The authors collect all three parables in one book because they want us to hear them as interconnected treatments of the same theme. In particular, the first two parables should reshape our understanding of the Parable of the Prodigal Son, which has been so central to how Christians understand sin and grace. “The main message,” the authors tell us in a useful note for parents and teachers, “is about counting, searching for what is missing, and celebrating becoming whole again.”
So each retold parable invites us to ask “who counts?” At one level, the answer is that the person who has lost something must count what remains in order to recognize what is lost. But “who counts” also means, “who is important, who matters?” These stories teach that, because they are counted, every sheep, every coin, every child is important. Every one counts. Note that on this view, the Parable of the Prodigal Son implies no rejection of the older son and whomever he has often been taken to represent (the Pharisees? the self-righteous? the Jews?). Rather, both sons are lost in their own ways, even as both are sought by their father. (It might better be called “the Parable of the Lost Sons.”)
The book can be a bit too didactic for my tastes.
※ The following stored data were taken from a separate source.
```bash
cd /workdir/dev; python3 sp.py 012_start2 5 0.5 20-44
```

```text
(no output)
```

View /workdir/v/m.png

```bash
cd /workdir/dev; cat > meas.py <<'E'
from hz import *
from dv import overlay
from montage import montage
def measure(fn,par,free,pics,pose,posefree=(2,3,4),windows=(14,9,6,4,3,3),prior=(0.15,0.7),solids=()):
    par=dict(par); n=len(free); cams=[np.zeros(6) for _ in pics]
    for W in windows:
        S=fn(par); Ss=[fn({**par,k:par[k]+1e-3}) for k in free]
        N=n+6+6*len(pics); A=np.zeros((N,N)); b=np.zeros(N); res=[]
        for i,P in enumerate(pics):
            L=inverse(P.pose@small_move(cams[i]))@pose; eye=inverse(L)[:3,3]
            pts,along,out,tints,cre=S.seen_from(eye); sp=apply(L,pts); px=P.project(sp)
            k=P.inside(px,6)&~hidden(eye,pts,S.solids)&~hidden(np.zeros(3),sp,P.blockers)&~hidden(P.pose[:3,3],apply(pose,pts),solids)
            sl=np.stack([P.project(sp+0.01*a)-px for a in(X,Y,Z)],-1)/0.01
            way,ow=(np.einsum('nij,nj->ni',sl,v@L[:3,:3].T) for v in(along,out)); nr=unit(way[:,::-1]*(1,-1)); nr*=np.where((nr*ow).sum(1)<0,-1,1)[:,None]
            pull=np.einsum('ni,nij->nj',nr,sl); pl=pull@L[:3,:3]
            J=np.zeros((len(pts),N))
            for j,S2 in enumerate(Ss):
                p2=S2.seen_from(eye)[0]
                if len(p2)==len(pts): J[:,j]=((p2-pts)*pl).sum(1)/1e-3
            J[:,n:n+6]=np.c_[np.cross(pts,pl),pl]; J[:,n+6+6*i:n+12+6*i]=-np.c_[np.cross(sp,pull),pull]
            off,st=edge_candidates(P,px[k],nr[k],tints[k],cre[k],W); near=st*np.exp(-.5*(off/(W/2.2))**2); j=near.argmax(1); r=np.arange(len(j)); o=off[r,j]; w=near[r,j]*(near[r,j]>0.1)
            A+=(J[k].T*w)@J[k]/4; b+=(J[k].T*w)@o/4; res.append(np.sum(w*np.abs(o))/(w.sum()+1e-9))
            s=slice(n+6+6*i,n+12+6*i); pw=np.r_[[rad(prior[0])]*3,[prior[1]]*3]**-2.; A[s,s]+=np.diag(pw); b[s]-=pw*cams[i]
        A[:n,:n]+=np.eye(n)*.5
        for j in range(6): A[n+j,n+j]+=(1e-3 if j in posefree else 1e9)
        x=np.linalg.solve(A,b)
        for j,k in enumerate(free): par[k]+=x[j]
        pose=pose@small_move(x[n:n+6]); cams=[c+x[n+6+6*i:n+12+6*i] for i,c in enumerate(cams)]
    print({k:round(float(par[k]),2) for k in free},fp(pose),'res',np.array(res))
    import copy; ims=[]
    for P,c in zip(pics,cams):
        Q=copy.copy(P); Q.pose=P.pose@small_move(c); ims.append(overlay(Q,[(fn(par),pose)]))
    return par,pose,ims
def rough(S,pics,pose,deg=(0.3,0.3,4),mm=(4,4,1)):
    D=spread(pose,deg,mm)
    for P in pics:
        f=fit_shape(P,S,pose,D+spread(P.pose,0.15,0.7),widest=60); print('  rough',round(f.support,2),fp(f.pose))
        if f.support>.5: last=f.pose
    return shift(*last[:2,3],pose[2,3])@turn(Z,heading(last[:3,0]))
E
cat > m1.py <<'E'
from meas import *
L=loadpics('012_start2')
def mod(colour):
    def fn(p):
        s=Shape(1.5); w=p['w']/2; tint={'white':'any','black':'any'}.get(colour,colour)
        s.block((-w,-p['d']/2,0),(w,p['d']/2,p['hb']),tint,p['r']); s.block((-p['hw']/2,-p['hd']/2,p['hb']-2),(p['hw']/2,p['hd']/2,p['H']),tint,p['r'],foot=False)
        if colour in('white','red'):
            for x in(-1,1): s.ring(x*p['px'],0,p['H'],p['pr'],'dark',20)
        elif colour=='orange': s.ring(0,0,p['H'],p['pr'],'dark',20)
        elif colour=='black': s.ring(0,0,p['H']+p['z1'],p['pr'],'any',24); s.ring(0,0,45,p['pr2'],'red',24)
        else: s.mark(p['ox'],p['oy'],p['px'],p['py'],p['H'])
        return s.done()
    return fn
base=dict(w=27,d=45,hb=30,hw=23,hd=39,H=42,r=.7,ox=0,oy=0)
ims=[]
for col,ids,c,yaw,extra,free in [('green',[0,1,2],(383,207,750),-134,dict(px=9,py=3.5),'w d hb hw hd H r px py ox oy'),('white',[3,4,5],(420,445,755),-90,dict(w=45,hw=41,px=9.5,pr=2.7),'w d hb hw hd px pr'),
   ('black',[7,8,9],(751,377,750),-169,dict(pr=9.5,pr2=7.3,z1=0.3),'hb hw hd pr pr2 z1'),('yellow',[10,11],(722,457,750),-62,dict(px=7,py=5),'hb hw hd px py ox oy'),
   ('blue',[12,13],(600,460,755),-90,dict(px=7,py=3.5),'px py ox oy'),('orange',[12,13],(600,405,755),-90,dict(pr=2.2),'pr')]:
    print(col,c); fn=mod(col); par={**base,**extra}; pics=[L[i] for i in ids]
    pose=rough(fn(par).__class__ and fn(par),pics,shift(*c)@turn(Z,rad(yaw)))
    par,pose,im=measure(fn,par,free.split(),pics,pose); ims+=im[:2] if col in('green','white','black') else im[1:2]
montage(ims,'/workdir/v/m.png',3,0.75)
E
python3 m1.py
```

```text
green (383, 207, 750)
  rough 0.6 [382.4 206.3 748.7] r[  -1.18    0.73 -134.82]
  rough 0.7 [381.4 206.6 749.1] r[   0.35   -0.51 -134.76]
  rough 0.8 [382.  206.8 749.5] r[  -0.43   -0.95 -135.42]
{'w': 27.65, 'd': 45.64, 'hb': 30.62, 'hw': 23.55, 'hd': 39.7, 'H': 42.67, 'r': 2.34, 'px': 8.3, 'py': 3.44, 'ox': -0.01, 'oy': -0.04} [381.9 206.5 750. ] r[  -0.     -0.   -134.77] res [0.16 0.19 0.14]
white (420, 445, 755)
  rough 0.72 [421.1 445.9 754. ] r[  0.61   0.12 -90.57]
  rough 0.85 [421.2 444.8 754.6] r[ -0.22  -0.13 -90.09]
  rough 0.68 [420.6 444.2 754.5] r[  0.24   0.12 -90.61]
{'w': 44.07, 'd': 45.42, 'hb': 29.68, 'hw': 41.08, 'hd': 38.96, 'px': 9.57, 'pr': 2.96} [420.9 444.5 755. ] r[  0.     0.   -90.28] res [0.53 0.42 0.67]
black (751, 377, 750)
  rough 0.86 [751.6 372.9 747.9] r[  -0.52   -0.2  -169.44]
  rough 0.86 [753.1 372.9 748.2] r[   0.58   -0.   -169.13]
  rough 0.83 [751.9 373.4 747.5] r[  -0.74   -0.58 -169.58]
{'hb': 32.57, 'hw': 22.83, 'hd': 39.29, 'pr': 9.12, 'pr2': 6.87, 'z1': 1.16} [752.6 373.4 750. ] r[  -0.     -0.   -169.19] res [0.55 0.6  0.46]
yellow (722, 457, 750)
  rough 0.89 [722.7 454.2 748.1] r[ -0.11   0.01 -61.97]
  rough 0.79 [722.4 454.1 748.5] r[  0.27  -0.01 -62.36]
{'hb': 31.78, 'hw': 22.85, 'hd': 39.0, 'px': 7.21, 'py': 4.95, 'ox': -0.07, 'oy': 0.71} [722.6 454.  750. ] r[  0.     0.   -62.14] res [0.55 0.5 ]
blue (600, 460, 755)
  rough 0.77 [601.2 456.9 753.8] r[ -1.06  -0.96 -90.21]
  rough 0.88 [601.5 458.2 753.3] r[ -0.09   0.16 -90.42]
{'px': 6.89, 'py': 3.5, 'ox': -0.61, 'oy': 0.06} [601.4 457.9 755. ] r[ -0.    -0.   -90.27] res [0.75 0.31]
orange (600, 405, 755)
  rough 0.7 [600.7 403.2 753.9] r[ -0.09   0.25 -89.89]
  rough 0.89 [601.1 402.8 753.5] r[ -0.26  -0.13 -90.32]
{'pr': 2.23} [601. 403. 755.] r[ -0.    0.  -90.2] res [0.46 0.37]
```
The authors go out of their way to put the moral of the story as they understand it onto the lips of the main characters. In the first parable, for example, the shepherd is asked why he makes such a big deal about one sheep, and he answers: “One sheep makes a difference. Without her something is missing. Now my flock is complete.” No doubt the authors do this because they are trying to offer an alternative to some very entrenched traditional readings of these parables. Because their take is fresh and rooted in insightful exegetical work (see below), I find that these didactic moments are not too grating.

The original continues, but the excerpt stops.